Kamil menyoroti praktik selama ini di mana persoalan pemberitaan yang seharusnya diselesaikan melalui mekanisme pers justru langsung ditarik ke ranah pidana atau perdata. Menurutnya, pendekatan tersebut bukan hanya merugikan wartawan, tetapi juga mengancam kebebasan pers dan hak publik atas informasi.

“Sengketa jurnalistik kerap diperlakukan sebagai tindak pidana. Padahal, UU Pers telah menyediakan mekanisme penyelesaian yang beradab melalui hak jawab, hak koreksi, serta peran Dewan Pers.
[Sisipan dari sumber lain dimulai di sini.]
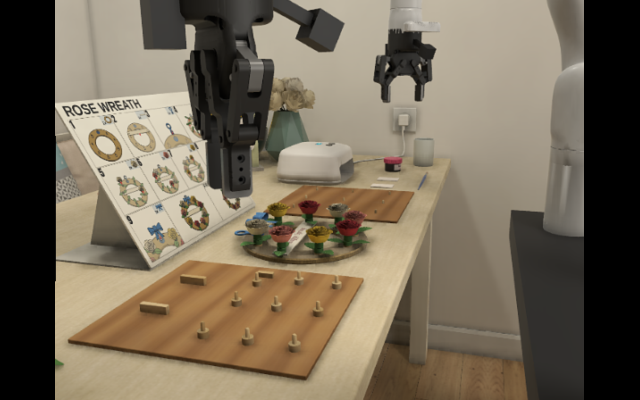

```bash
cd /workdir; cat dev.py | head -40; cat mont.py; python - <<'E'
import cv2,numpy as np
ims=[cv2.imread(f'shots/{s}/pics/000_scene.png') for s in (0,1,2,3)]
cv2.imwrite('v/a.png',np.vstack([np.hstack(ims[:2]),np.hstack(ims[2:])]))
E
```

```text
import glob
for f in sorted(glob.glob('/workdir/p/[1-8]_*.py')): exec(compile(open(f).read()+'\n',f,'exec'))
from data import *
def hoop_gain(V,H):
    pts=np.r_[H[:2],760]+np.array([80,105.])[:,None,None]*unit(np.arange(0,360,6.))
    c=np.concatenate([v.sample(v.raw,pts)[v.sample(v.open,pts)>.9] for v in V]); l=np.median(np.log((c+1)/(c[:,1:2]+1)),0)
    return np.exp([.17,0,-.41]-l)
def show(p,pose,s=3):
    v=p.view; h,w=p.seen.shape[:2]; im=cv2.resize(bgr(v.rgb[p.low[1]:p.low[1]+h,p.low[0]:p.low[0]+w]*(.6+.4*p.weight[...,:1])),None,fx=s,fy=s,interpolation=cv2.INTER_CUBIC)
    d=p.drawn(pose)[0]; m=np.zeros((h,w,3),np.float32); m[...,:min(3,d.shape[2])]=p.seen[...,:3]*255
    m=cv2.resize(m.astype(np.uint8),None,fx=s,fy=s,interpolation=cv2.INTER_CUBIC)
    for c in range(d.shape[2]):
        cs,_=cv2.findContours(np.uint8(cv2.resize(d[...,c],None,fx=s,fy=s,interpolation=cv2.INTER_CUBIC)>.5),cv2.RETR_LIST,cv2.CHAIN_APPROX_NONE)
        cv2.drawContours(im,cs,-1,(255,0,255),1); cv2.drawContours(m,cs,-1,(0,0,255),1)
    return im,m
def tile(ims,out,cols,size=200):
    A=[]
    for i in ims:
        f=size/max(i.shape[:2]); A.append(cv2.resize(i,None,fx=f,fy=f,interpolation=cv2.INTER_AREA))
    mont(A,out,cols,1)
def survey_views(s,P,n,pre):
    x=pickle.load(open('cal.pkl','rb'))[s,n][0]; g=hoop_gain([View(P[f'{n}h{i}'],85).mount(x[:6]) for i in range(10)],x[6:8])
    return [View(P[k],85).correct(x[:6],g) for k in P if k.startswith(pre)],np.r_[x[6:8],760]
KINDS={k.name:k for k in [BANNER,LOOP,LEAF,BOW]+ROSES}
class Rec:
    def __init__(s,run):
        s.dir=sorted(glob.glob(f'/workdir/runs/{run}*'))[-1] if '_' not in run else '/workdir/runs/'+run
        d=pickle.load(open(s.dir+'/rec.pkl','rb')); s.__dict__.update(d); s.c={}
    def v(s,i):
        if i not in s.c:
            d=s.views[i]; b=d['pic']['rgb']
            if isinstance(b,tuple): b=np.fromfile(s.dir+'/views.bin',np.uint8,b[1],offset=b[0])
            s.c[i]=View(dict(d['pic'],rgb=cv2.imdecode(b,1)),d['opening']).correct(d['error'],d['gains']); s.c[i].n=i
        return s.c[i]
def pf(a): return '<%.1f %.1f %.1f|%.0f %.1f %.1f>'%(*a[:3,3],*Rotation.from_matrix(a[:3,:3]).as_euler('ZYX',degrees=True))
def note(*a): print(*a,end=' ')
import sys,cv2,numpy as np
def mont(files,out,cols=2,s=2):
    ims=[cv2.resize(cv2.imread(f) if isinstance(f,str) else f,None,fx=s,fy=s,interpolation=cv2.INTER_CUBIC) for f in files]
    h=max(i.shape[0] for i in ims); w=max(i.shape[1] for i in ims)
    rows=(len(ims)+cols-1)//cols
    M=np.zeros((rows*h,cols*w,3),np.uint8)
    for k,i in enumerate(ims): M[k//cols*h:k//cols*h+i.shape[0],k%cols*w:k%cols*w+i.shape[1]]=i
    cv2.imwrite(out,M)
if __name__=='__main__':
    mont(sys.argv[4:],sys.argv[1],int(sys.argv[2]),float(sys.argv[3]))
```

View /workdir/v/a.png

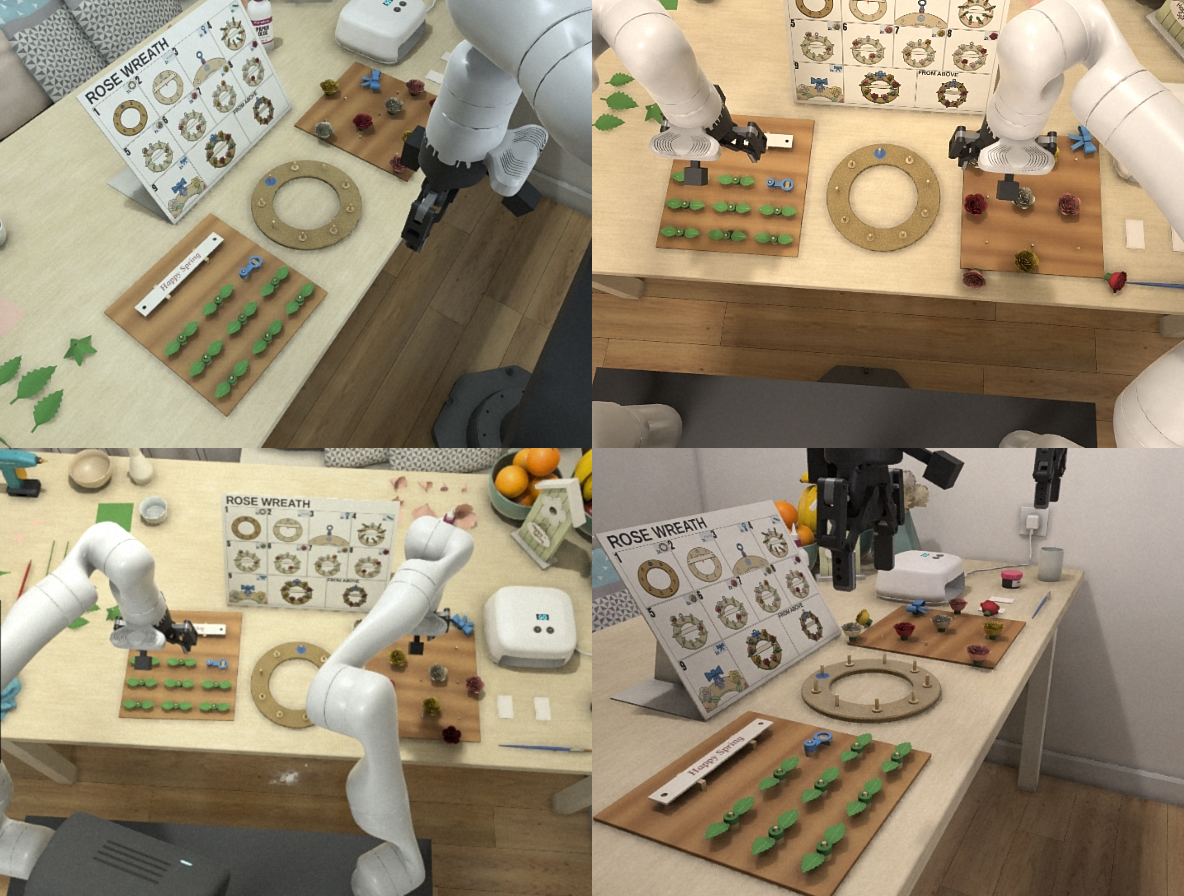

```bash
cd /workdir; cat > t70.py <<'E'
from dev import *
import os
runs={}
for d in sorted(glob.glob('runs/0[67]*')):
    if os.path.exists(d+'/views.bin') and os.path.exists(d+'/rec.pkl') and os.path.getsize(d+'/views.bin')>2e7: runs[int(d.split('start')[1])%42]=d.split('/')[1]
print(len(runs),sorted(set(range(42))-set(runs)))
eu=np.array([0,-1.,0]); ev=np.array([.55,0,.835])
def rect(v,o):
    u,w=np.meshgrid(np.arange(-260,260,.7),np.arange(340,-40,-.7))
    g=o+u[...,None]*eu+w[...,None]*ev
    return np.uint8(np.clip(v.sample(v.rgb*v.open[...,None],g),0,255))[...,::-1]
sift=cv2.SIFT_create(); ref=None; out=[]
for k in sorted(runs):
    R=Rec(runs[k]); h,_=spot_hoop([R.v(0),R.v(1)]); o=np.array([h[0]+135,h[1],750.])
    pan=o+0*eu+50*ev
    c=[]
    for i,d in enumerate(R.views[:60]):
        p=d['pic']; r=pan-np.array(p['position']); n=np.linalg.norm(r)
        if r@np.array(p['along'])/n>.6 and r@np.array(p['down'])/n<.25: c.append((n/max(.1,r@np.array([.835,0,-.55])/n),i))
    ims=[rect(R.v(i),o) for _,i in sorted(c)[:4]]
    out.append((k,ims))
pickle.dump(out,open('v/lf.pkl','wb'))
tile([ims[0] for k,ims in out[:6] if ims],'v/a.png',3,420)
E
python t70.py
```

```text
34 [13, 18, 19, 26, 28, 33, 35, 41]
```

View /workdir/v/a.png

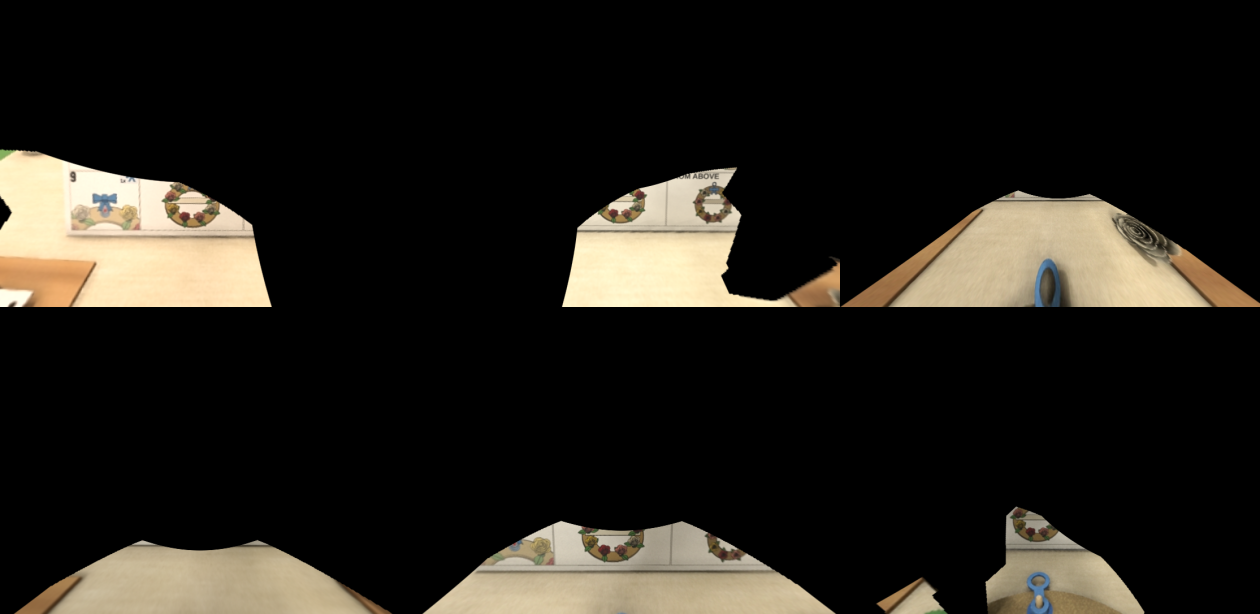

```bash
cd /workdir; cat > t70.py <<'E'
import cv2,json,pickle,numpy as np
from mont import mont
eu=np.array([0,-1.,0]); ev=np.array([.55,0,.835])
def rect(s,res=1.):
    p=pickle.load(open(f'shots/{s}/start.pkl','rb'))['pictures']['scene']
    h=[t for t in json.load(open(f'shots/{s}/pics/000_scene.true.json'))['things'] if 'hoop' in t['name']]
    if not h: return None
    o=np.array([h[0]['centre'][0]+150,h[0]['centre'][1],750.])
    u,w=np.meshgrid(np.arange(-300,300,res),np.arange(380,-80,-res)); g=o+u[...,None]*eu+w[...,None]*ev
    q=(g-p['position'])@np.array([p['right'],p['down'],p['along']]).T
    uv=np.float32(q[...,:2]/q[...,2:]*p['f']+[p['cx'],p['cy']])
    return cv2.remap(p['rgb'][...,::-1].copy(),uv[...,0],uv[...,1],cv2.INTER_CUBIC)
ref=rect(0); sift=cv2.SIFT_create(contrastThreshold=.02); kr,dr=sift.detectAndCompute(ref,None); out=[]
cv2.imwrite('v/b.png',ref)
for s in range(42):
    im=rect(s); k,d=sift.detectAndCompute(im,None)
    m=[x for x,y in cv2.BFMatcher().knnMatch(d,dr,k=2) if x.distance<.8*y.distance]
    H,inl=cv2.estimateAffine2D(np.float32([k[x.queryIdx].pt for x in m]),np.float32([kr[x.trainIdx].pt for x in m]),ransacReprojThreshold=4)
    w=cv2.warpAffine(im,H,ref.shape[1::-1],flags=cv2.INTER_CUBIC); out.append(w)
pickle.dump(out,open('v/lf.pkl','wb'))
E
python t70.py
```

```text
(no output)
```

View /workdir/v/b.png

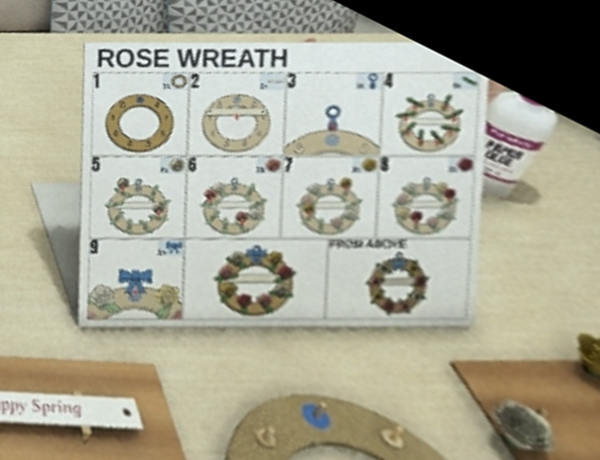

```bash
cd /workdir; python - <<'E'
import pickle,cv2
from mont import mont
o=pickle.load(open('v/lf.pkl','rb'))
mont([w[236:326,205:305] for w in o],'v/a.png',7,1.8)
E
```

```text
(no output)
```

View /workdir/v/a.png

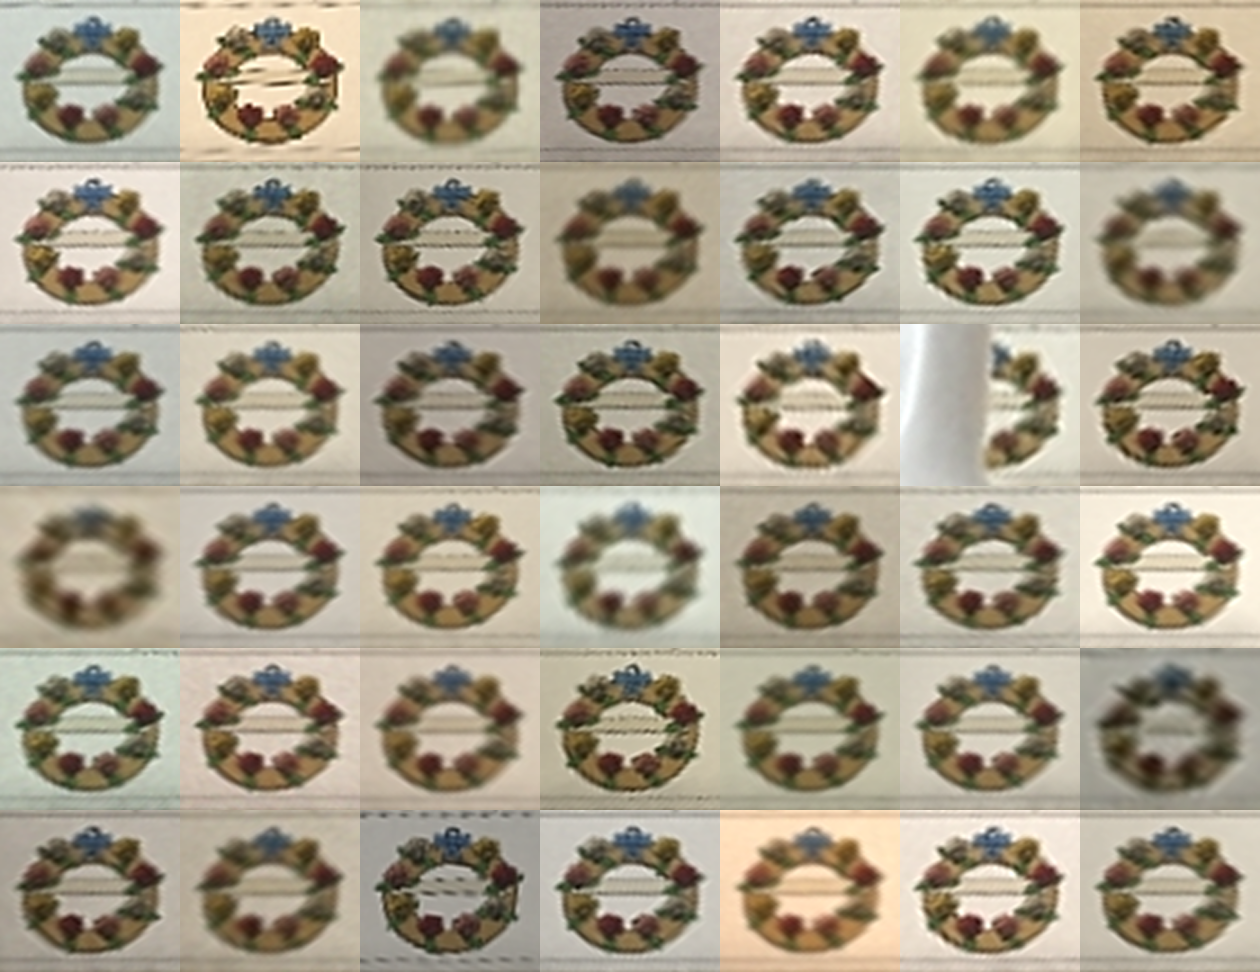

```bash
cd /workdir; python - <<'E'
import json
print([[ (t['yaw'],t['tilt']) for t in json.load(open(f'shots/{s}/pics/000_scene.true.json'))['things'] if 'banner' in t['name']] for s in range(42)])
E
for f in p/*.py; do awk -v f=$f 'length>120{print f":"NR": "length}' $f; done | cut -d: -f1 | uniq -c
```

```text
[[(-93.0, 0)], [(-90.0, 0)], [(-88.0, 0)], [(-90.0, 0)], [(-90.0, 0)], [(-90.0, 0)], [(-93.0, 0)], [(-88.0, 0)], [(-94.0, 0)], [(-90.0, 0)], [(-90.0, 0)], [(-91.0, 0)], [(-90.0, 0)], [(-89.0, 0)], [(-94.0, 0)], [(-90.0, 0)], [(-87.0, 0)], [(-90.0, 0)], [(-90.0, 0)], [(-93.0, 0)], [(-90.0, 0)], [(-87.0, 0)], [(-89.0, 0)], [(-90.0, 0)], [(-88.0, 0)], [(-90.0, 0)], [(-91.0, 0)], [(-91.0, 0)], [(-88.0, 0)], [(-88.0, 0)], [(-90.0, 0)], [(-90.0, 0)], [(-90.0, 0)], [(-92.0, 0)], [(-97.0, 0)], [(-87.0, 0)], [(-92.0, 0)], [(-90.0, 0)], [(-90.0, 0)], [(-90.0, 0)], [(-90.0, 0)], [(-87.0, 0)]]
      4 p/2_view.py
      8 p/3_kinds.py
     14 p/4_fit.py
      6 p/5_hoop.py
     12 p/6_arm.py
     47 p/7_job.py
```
Putusan ini menegaskan kembali prinsip tersebut,” kata Kamil.

Baca juga:
Saham BREN Dibeli Prajogo Pangestu Saat Pasar Melemah

Meski demikian, Kamil menegaskan bahwa dikabulkannya uji materi ini tidak menjadikan wartawan kebal hukum. Mahkamah justru memperjelas batas antara kebebasan pers dan tanggung jawab profesional.

“Jika wartawan bekerja tidak profesional, melanggar kode etik, atau menyalahgunakan profesinya, tentu harus dimintai pertanggungjawaban. Tetapi mekanismenya harus tepat, proporsional, dan sesuai hukum pers, bukan dengan cara-cara sewenang-wenang,” tegasnya.

Ia juga menekankan bahwa perlindungan konstitusional hanya berlaku terhadap kerja jurnalistik yang dilakukan dengan itikad baik dan untuk kepentingan publik.

“Yang dilindungi adalah kerja jurnalistiknya, bukan orangnya. Wartawan bukan kebal hukum, tetapi sebagai profesi yang mulia dan memiliki fungsi penting dalam demokrasi, wartawan juga tidak boleh dihukum secara serampangan,” ujar Kamil.

MK Kabulkan Uji Materi Iwakum, Wartawan Dilindungi dari Kriminalisasi
MK mengabulkan sebagian gugatan Iwakum dan menegaskan wartawan tidak bisa langsung dikenai sanksi pidana atau perdata dalam menjalankan profesinya. Sengketa pers wajib mengedepankan mekanisme UU Pers dan Dewan Pers. Foto: istimewa

 

Lebih jauh, Kamil menegaskan bahwa esensi perlindungan wartawan sejatinya adalah perlindungan terhadap hak masyarakat untuk memperoleh informasi.

“Ketika wartawan dilindungi, yang dilindungi sesungguhnya adalah hak publik untuk tahu. Demokrasi tidak bisa berjalan tanpa pers yang merdeka dan aman,” katanya.

Ia meminta agar putusan MK ini dijadikan pedoman oleh seluruh aparat penegak hukum agar tidak lagi menggunakan pasal-pasal pidana umum secara keliru terhadap kerja jurnalistik.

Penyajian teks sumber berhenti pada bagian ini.